‘When The Girls Become Women’. By Dr Suchitra Dalvie
Yesterday was the International Day of the Girl Child and my inbox was filled with newsletters and campaigns and promises and pledges for them.
We are all glad for the attention being given to the girl child of course but it makes me wonder what happens when these girl children become women?
What happens to society and policymakers and families and gatekeepers when these girls transition out of being a girl-child into a girl-adult?
Why do we then insist that they hold, on fear of death, the honour of the family in their vaginas and hymens and wombs? Why do we simply shrug when they are raped by husbands who took sacred vows to be their most intimate partner in life? Why do we leave them to be burned and brutalized by their parents-in -law, whether it is for dowry or a male child?
What happens to the freedom and dignity and inspiration we want to offer to the girl child to grow and fulfil her highest potential but then when she grows up we insist that she wear a headscarf or then equally insist she not wear it, and punish her either way?
We bully her into choosing to starve for a ‘beach body’ for the male gaze while millions of her sisters are dying of anaemia and forced starvation because they are expected to eat less and eat last. We shame her for ‘losing’ a husband to an affair because she wasn’t able to hold on to him by staying attractive but we also shame her for retaliating or walking out when the husband is physically or emotionally abusive. We offer tokenistic and symbolic gestures of affection and gratitude, at least occasionally, for the enormous personal sacrifices, emotional labour and physical labour that they put in by becoming mothers–for having children, raising them, running the household, while often also working full time job outside of the home. But then we don’t offer them any financial equality or security in compensation, no pension, no assured medical care, no guarantee that she will not be thrown out of the home she managed and ran for decades because it still carries only the husband’s name on the front door.
The Universal Declaration of Human Rights was passed in 1948 and it was not until the Vienna conference in 1993 that the world was reminded that women’s rights are human rights. We have an longer way to go before that becomes a reality.
As I watched a powerful video yesterday of women protesting in front of the Iran embassy in the
Netherlands, one of them with her hair cut short, megaphone in hand and not a stich of clothing on her body, I remembered so many other women who have finally stripped down to the bare skin because they had nothing left to lose. I remembered the punishment given to Phoolan Devi, the naked mothers in Manipur protesting military rapes, the naked protests by women in Argentina, by Pussy Riot in Russia, by women in Africa, by the Naked Economist in the UK.
Of course it assures media attention because what everyone wants to see – now that social media has censored the female nipple- is the female nipple.
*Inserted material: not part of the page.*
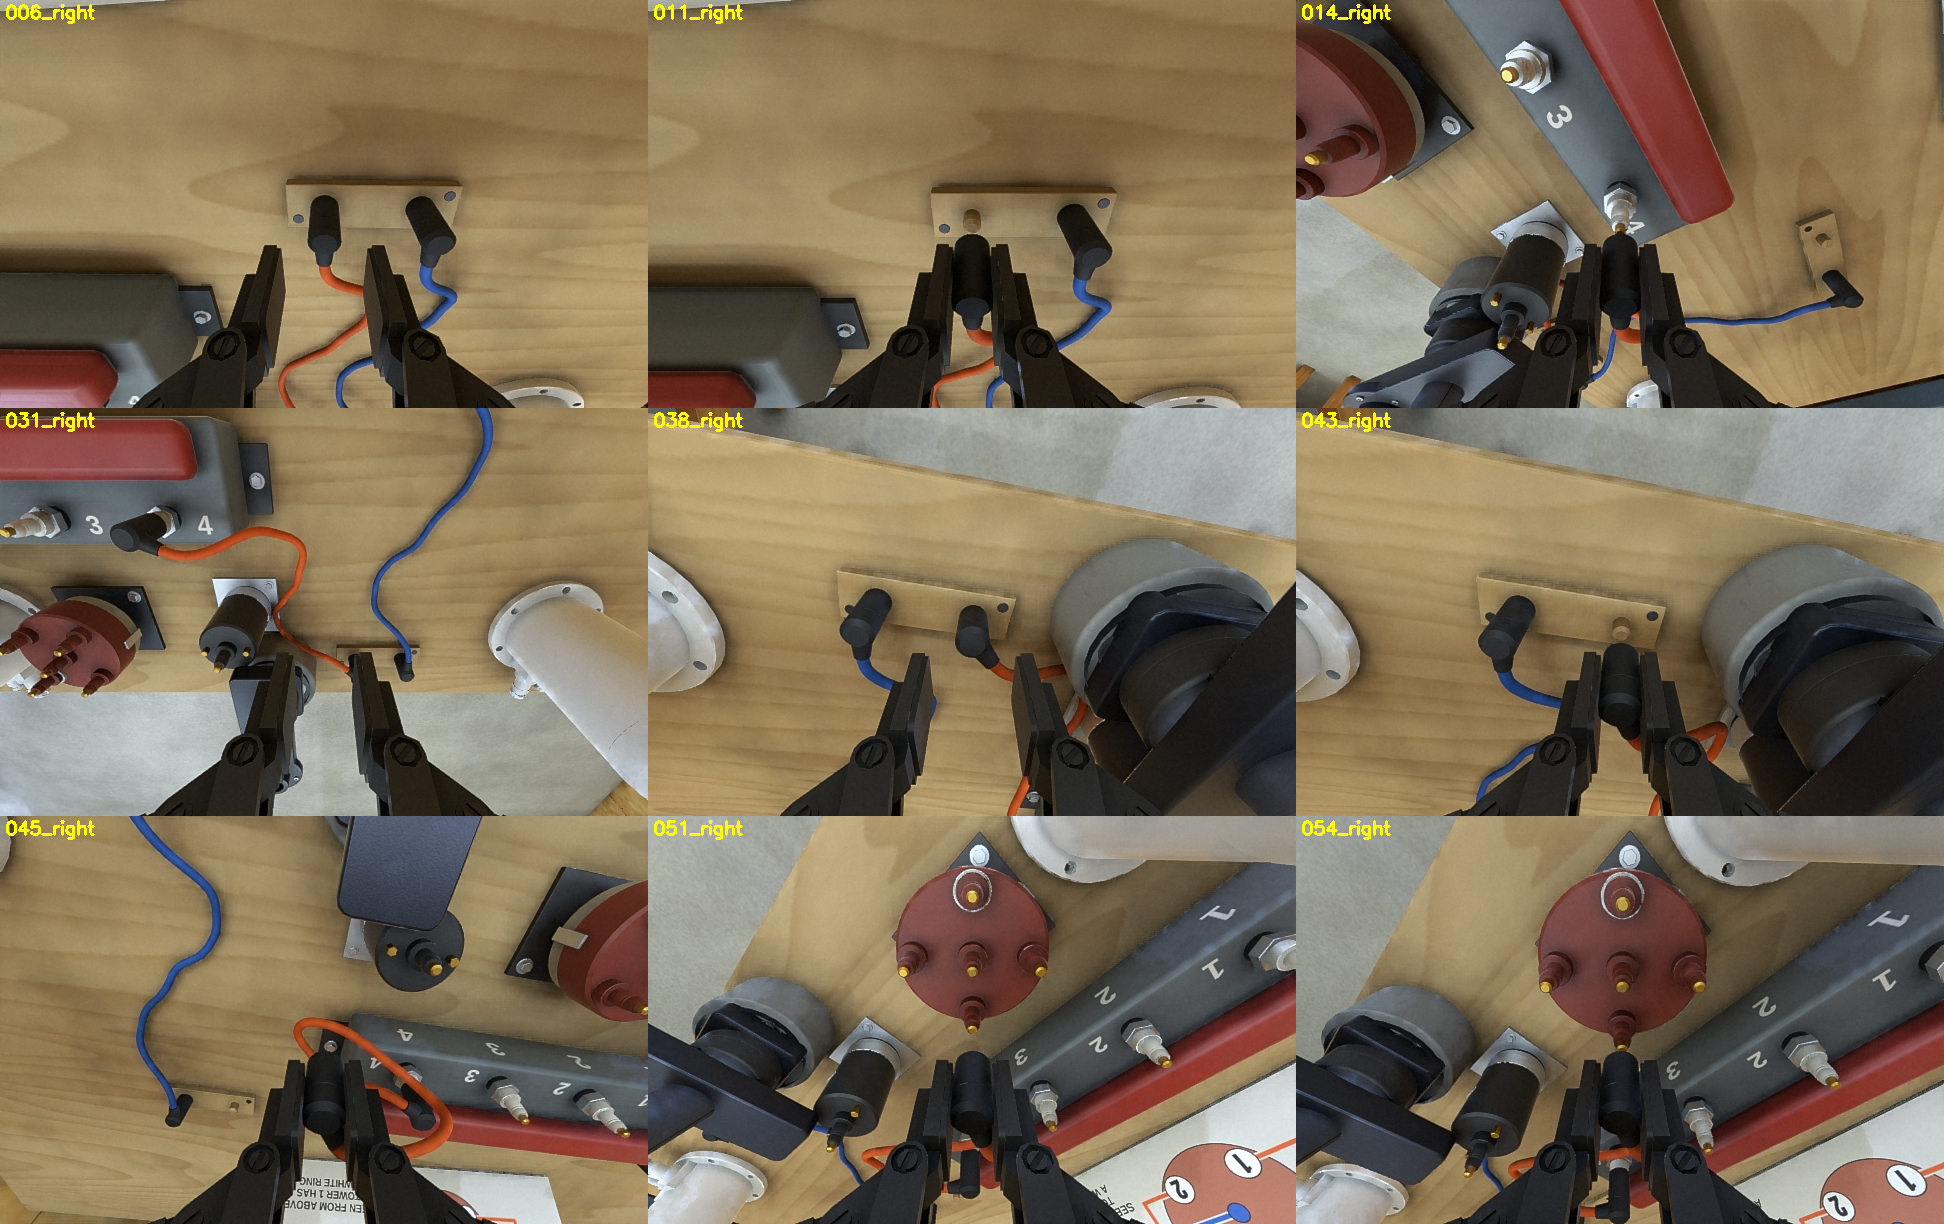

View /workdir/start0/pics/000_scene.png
But every naked protest also lays bare the stark reality that women are in possession of a human body and hence in possession of human rights. Every piece of clothing we use to cover our ‘private’ parts are linked to sexuality and thence to the fear of the power of the naked body. Oscar Wilde was absolutely right when he said ‘Everything is about sex. Except sex. Sex is about power’. Ever since the connection between sex and sexuality, fertility and paternity was made to private property inheritance, there is nothing more feared across the world in every society than the power of the female body.
Everything that women have been subjected to– ranging from breast tax, foot binding, female genital mutilation, witch hunting, forced and early marriages, stigma of widowhood, shaming for sex work, burning for dowry, beating for having a girl child, glorification of forced motherhood, starving for perfect bodies, covering up every inch of our bodies, forced to never cut hair to stay feminine, forced to shave hair off when widowed, forced into marriages at puberty, controlled financially and socially, restricted from accessing abortion, refusing to criminalize marital rape– every single thing is a way to control and contain and domesticate the sexuality of the female body so that it has one purpose only. To serve the patriarchy and those who have entitlements within in. Whether it is the male gaze or the male sexual pleasure or the male comforts or the male violence or the male line of inheritance.
Despite these traumas and battles that women fight daily on a personal and political level, the struggle continues because really it is like trying to put a lid on a volcano. Eventually the naked truth will be reclaimed. The girl children will grow into woman. Some boy children may also grow to embrace womanhood.
The awareness that women’s equality, autonomy and agency and the right to be able to choose can unleash a power for transformation that will change the world forever is what is at the terrified core of every restriction that has been placed on us throughout history.
It is time for us as a civilization to stand naked, physically, emotionally, intellectually and spiritually and take up the challenge of creating a whole new world, built upon the understanding that all women are human.
That would be the best pledge and promise to every girl child of today.